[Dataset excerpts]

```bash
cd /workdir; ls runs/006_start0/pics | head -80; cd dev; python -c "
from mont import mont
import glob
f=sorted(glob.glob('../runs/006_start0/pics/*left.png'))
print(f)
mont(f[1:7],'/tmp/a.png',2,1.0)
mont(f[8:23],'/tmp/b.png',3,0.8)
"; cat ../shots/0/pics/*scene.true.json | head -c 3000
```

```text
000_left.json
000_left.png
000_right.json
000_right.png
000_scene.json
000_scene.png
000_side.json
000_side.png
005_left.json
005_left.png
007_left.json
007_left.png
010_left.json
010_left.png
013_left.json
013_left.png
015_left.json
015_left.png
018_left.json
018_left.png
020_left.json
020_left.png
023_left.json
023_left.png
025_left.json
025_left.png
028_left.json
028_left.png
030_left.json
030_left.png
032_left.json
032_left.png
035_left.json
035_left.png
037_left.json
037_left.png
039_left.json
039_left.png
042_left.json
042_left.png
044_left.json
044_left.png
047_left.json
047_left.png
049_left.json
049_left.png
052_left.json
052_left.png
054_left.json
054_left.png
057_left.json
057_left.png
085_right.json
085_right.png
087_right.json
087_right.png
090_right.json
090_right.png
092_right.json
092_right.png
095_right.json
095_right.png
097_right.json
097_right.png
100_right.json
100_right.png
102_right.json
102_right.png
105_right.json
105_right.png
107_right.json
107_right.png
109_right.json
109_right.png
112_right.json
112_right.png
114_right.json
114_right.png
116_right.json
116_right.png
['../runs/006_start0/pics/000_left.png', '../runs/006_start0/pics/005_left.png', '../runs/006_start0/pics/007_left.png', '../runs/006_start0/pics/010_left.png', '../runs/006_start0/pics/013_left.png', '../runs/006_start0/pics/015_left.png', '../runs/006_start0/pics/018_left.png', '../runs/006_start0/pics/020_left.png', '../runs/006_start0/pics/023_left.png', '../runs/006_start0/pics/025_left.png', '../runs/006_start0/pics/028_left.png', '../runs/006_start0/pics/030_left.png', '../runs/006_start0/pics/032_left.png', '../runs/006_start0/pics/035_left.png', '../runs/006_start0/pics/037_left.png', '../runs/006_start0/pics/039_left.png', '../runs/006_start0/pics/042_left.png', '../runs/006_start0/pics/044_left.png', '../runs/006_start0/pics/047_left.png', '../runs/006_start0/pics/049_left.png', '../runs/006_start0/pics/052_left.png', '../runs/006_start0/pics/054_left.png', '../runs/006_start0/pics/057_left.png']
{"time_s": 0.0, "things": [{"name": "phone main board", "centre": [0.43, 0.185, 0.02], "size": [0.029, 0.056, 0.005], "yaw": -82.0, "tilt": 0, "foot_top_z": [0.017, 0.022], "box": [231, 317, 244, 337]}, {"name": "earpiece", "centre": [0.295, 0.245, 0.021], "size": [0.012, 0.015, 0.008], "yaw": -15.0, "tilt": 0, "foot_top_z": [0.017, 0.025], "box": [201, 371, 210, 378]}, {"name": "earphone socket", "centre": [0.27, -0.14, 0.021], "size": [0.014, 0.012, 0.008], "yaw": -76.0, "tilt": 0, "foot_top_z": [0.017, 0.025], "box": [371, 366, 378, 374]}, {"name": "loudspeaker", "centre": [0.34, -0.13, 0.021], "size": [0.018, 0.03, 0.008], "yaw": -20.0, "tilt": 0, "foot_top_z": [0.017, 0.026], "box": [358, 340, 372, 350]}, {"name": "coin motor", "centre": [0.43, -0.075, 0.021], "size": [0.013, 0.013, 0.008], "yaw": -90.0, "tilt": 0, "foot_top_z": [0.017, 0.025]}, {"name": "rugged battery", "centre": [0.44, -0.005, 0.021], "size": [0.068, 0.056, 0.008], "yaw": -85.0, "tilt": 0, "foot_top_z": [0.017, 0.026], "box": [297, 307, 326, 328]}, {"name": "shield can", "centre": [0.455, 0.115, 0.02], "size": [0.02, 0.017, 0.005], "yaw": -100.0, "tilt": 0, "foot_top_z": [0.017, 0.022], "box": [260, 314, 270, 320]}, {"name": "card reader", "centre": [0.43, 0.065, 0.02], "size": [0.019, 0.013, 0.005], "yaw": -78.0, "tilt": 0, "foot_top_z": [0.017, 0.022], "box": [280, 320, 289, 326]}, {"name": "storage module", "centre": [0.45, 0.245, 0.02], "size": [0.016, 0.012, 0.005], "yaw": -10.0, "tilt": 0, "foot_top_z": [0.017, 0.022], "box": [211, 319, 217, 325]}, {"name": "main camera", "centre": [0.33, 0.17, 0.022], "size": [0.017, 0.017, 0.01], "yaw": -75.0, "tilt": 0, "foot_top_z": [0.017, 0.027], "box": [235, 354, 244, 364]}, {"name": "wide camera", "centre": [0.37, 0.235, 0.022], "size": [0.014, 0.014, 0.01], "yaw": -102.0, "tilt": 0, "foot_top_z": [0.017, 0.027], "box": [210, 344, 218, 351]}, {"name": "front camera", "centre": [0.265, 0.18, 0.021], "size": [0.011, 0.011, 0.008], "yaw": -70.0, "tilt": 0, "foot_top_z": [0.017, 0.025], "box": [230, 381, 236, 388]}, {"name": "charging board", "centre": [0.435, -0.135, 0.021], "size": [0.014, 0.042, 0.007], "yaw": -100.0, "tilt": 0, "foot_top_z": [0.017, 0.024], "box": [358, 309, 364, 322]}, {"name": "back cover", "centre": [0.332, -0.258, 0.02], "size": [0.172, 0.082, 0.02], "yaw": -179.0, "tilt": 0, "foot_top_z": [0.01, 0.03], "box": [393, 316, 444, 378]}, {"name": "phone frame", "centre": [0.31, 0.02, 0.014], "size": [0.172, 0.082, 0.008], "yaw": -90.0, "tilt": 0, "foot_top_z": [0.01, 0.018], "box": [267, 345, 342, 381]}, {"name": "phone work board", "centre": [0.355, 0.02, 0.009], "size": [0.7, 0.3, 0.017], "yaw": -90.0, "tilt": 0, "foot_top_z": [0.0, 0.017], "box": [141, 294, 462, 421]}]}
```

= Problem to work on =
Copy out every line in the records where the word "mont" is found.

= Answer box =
from mont import mont
mont(f[1:7],'/tmp/a.png',2,1.0)
mont(f[8:23],'/tmp/b.png',3,0.8)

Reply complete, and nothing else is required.